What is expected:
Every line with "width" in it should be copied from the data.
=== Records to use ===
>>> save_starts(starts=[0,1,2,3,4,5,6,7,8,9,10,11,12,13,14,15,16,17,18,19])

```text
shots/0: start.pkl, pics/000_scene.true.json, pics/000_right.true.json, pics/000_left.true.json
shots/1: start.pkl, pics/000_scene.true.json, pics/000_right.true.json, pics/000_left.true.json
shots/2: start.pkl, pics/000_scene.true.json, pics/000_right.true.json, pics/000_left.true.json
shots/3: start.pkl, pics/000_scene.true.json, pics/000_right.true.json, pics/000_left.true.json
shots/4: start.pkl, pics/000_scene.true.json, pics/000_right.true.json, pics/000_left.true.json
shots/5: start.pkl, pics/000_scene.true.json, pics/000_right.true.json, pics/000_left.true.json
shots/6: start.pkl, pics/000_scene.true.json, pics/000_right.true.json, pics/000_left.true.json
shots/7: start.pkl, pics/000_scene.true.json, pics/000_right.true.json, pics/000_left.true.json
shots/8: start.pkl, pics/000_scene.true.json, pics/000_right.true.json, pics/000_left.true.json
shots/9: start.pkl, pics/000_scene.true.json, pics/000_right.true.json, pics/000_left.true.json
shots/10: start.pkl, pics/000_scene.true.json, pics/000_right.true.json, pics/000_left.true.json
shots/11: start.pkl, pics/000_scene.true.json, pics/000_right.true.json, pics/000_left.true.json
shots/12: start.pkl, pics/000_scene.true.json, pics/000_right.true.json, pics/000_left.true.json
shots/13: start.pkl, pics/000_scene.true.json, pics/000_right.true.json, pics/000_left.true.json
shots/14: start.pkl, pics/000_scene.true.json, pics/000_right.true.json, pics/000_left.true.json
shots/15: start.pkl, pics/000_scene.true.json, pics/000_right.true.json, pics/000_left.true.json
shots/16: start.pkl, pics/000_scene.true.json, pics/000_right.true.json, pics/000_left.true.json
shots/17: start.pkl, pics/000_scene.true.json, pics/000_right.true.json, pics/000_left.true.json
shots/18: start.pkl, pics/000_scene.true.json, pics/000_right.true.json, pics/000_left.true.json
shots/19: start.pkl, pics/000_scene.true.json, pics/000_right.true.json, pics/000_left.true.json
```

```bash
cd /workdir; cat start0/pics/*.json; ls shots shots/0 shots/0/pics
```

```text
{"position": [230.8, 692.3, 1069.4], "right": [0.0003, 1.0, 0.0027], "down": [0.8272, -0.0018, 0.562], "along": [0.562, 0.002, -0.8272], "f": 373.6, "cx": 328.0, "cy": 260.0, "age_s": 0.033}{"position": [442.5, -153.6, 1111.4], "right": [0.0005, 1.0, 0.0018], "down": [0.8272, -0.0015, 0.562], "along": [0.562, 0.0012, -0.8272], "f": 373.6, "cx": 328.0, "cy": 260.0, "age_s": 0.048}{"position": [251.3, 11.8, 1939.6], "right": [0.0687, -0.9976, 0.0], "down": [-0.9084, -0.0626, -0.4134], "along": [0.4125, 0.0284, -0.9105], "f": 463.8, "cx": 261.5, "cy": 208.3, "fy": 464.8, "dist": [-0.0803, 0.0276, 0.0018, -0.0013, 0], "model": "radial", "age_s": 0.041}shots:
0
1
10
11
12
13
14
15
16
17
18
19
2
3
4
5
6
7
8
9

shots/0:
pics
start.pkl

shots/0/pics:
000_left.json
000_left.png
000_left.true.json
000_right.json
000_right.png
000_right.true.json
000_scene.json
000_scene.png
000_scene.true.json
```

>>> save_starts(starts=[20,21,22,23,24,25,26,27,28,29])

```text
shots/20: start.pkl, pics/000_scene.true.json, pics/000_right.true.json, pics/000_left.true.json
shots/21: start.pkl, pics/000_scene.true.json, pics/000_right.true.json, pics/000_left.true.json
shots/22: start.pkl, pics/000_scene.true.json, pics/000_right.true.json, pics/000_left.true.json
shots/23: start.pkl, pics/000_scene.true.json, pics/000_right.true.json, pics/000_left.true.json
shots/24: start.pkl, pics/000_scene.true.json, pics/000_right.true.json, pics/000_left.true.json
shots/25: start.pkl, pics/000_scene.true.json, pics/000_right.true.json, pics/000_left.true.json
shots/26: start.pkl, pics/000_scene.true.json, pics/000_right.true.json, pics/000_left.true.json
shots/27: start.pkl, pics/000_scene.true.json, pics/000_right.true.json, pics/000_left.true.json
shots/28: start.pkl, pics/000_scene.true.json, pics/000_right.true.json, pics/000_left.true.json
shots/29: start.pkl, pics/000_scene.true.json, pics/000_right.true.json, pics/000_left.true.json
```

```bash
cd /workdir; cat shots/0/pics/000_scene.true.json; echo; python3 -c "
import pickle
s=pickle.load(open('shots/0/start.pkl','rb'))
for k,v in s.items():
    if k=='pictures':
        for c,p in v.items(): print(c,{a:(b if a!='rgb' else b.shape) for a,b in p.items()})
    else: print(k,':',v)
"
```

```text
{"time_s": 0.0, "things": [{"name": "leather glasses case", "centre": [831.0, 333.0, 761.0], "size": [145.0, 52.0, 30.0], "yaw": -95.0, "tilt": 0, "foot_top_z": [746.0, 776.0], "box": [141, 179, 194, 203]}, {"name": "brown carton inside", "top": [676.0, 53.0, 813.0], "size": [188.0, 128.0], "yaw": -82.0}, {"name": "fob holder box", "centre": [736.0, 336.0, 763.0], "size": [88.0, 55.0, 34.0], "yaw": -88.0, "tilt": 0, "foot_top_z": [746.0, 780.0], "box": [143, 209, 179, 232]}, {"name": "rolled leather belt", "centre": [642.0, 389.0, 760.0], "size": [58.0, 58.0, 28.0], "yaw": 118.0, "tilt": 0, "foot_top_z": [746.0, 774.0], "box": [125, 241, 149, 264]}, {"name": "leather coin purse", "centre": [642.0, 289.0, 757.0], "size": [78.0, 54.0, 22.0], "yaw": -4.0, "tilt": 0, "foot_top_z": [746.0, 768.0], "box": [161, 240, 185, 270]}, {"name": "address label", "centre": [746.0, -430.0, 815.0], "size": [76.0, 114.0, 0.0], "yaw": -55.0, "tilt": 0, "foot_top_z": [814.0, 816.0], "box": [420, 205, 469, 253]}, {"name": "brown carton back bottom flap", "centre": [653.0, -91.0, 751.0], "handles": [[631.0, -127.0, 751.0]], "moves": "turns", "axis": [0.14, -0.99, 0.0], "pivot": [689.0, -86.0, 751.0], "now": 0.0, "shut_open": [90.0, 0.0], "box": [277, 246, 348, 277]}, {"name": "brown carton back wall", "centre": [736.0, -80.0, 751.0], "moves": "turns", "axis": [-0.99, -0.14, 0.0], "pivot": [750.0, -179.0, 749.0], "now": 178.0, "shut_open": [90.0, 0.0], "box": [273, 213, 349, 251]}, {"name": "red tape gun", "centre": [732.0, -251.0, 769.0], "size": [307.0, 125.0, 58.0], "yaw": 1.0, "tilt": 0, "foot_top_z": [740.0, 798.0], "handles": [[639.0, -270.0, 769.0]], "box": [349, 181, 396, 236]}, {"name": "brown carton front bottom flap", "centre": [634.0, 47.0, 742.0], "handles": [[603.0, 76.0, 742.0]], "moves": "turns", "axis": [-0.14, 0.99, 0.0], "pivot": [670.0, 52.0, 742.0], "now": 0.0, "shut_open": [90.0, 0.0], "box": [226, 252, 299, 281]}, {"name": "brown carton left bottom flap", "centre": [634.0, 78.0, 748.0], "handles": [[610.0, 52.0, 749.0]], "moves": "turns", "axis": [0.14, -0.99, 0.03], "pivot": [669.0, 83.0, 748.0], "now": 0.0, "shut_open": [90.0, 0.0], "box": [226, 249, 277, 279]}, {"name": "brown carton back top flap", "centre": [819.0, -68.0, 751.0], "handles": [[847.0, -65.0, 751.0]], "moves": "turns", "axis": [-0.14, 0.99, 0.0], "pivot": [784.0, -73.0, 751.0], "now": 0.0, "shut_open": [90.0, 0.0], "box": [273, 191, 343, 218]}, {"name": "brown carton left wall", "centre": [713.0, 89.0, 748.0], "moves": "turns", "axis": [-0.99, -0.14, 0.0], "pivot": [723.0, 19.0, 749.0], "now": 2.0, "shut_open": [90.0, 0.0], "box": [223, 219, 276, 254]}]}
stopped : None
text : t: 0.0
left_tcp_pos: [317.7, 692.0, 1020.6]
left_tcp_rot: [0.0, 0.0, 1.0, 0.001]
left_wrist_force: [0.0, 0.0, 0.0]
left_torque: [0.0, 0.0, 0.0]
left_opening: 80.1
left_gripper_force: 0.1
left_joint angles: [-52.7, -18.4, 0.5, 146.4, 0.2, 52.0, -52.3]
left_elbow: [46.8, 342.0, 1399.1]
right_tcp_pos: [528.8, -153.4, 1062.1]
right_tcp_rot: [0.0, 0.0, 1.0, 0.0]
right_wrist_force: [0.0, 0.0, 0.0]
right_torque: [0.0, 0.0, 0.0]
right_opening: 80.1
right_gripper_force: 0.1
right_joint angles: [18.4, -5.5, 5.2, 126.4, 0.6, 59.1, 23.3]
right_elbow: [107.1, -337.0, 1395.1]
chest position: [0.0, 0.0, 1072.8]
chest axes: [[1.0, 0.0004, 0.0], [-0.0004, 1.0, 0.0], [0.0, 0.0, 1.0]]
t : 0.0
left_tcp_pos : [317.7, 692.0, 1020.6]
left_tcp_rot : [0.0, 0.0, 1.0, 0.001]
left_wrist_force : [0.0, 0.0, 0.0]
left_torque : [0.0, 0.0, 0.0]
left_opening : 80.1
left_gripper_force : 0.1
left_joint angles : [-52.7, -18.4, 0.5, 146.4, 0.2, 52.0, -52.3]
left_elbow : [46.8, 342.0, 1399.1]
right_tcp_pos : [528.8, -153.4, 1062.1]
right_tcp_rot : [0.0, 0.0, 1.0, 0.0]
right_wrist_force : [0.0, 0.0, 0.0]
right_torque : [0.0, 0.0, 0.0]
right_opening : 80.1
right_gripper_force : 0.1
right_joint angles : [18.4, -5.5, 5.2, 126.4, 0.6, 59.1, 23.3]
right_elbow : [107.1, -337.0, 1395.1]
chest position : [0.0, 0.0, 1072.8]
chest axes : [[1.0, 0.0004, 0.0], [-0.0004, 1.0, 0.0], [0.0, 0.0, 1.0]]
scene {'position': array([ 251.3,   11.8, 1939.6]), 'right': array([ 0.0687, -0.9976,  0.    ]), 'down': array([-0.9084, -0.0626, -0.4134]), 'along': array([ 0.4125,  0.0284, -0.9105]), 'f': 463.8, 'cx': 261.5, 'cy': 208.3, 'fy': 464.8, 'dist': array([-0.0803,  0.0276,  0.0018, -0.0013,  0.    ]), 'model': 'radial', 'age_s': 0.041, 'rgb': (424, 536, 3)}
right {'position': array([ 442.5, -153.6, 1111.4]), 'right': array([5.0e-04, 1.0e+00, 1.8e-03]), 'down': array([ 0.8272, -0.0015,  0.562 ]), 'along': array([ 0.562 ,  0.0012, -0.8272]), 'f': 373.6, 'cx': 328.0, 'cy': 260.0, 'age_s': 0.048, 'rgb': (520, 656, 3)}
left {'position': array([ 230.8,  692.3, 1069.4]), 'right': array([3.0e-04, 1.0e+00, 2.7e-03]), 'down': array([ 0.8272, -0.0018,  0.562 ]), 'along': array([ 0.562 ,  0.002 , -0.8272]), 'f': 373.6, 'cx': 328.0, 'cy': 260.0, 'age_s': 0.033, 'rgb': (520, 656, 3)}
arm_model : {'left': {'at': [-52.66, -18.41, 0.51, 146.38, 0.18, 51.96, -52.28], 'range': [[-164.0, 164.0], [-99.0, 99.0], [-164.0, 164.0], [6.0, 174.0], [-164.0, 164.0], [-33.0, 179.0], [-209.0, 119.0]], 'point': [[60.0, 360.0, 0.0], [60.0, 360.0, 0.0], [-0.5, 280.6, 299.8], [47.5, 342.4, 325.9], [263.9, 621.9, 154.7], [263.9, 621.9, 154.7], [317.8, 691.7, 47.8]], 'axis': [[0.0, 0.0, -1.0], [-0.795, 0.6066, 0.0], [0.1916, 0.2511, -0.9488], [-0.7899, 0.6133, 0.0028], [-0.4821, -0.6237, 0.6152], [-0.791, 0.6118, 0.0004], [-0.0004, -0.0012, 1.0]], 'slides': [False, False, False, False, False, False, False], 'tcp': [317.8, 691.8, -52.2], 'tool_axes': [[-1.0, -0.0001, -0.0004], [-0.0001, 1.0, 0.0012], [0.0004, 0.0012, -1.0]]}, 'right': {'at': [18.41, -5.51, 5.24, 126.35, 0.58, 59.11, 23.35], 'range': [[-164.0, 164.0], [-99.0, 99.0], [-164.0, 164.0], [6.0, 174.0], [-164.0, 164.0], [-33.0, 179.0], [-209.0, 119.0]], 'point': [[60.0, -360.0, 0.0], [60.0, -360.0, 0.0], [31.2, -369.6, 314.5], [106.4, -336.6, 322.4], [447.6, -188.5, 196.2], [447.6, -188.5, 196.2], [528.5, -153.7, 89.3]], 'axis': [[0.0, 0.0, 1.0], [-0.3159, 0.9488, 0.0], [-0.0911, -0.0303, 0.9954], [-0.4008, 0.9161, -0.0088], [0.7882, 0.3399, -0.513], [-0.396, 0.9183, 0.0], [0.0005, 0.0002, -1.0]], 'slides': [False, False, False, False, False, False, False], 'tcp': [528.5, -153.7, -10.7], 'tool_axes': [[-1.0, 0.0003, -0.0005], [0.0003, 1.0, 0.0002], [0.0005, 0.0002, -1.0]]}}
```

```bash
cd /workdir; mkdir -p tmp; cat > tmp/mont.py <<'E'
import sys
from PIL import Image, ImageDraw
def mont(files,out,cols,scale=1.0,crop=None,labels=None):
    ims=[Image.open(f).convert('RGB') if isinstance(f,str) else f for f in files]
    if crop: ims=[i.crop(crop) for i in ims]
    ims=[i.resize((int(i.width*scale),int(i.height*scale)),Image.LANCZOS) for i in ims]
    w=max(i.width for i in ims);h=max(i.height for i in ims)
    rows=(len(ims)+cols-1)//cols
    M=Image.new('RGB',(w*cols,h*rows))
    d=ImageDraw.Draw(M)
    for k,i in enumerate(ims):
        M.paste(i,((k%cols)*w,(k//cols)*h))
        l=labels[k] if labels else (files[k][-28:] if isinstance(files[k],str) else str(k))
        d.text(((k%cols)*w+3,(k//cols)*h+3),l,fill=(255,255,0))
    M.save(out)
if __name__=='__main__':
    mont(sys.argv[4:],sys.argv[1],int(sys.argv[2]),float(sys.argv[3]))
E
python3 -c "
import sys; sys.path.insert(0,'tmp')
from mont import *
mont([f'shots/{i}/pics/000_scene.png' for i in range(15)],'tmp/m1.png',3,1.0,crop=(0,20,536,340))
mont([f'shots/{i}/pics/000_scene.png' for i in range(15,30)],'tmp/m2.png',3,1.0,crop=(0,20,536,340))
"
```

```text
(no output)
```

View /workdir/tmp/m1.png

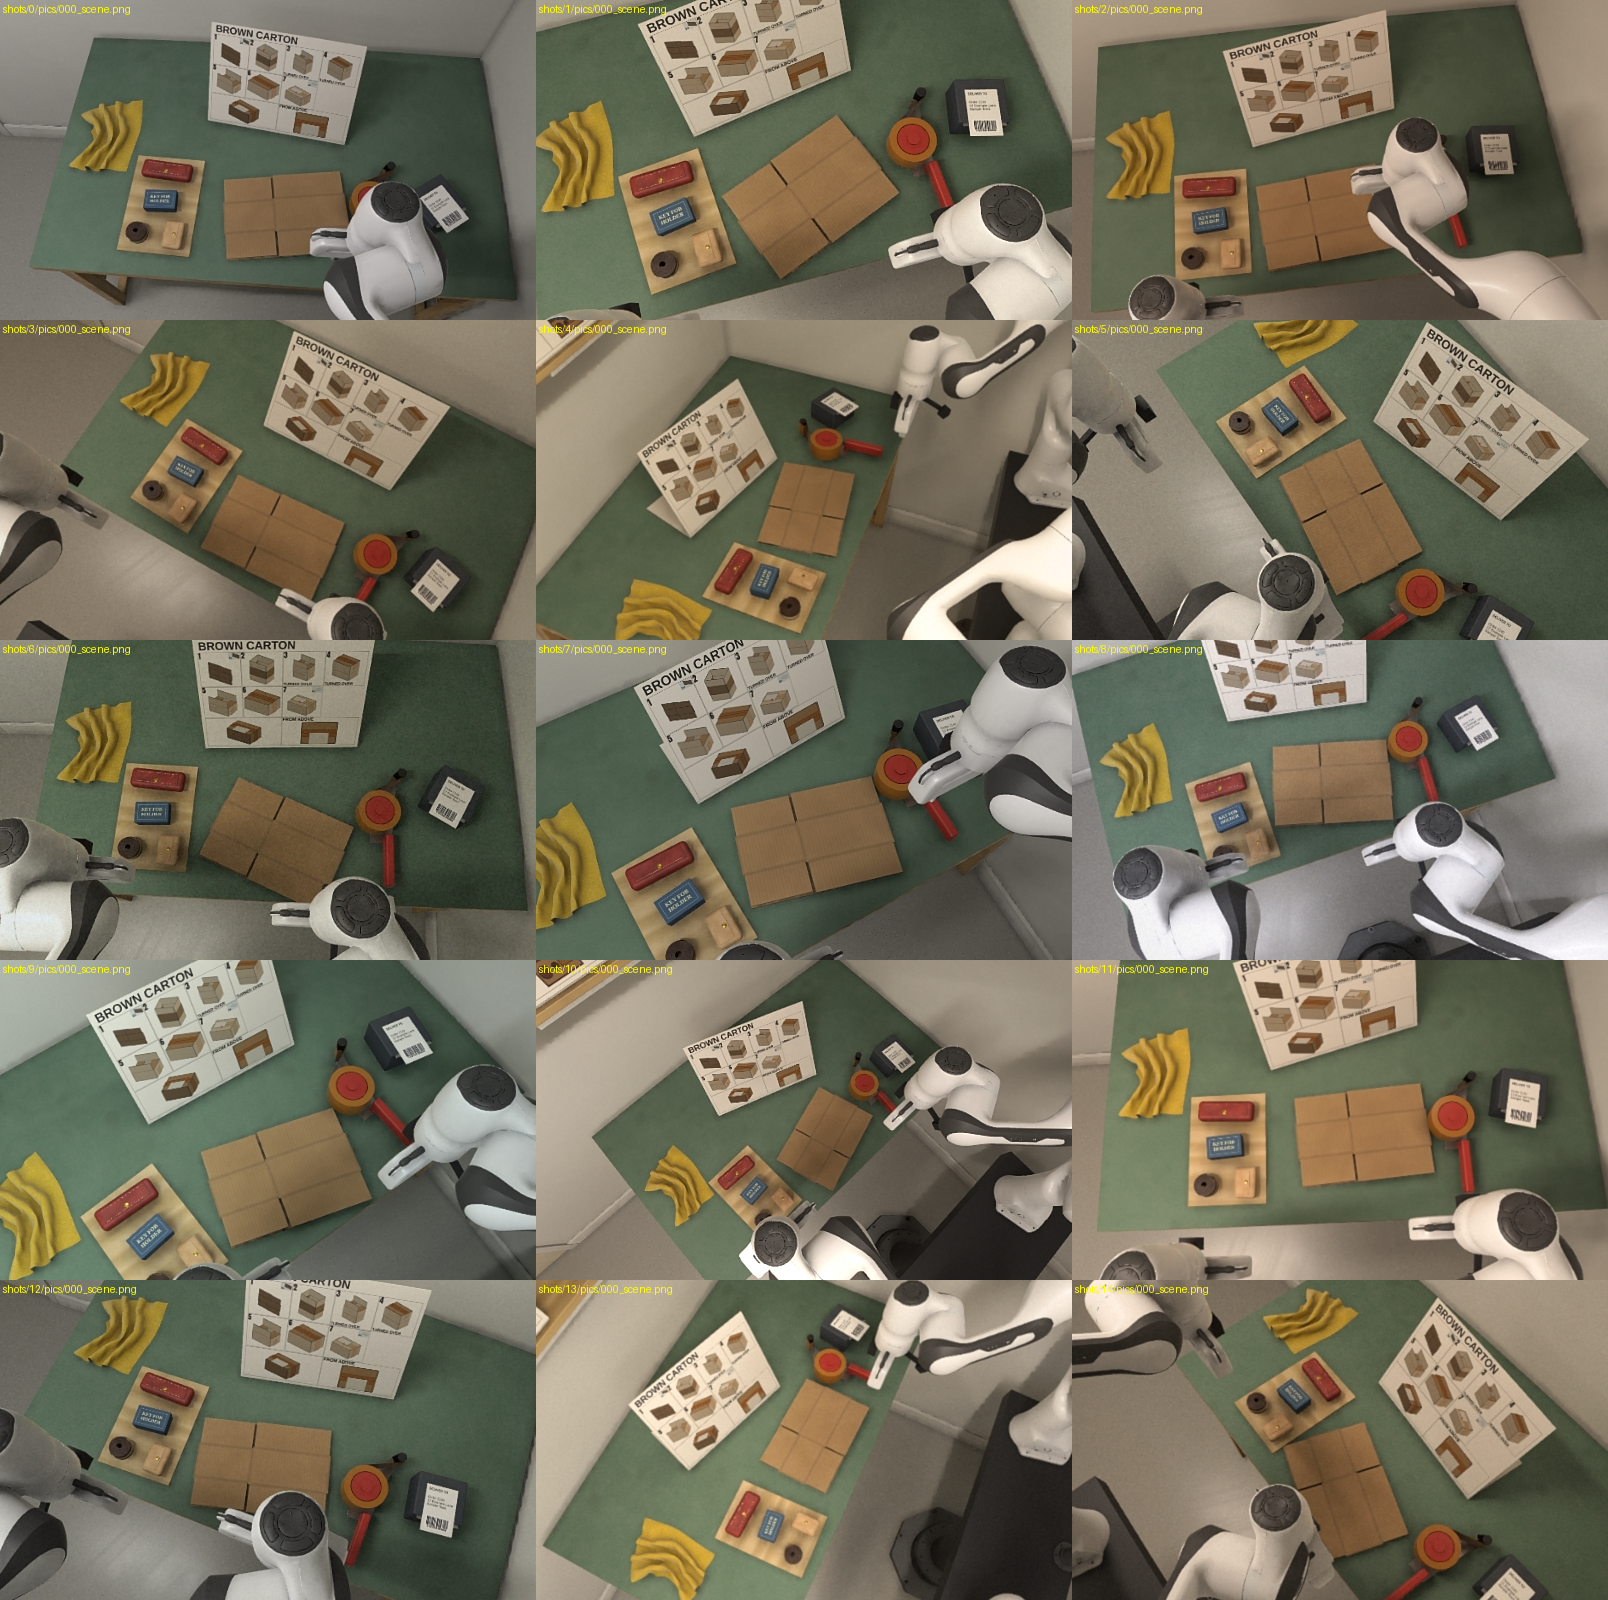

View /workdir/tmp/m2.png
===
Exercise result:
    ims=[i.resize((int(i.width*scale),int(i.height*scale)),Image.LANCZOS) for i in ims]
    w=max(i.width for i in ims);h=max(i.height for i in ims)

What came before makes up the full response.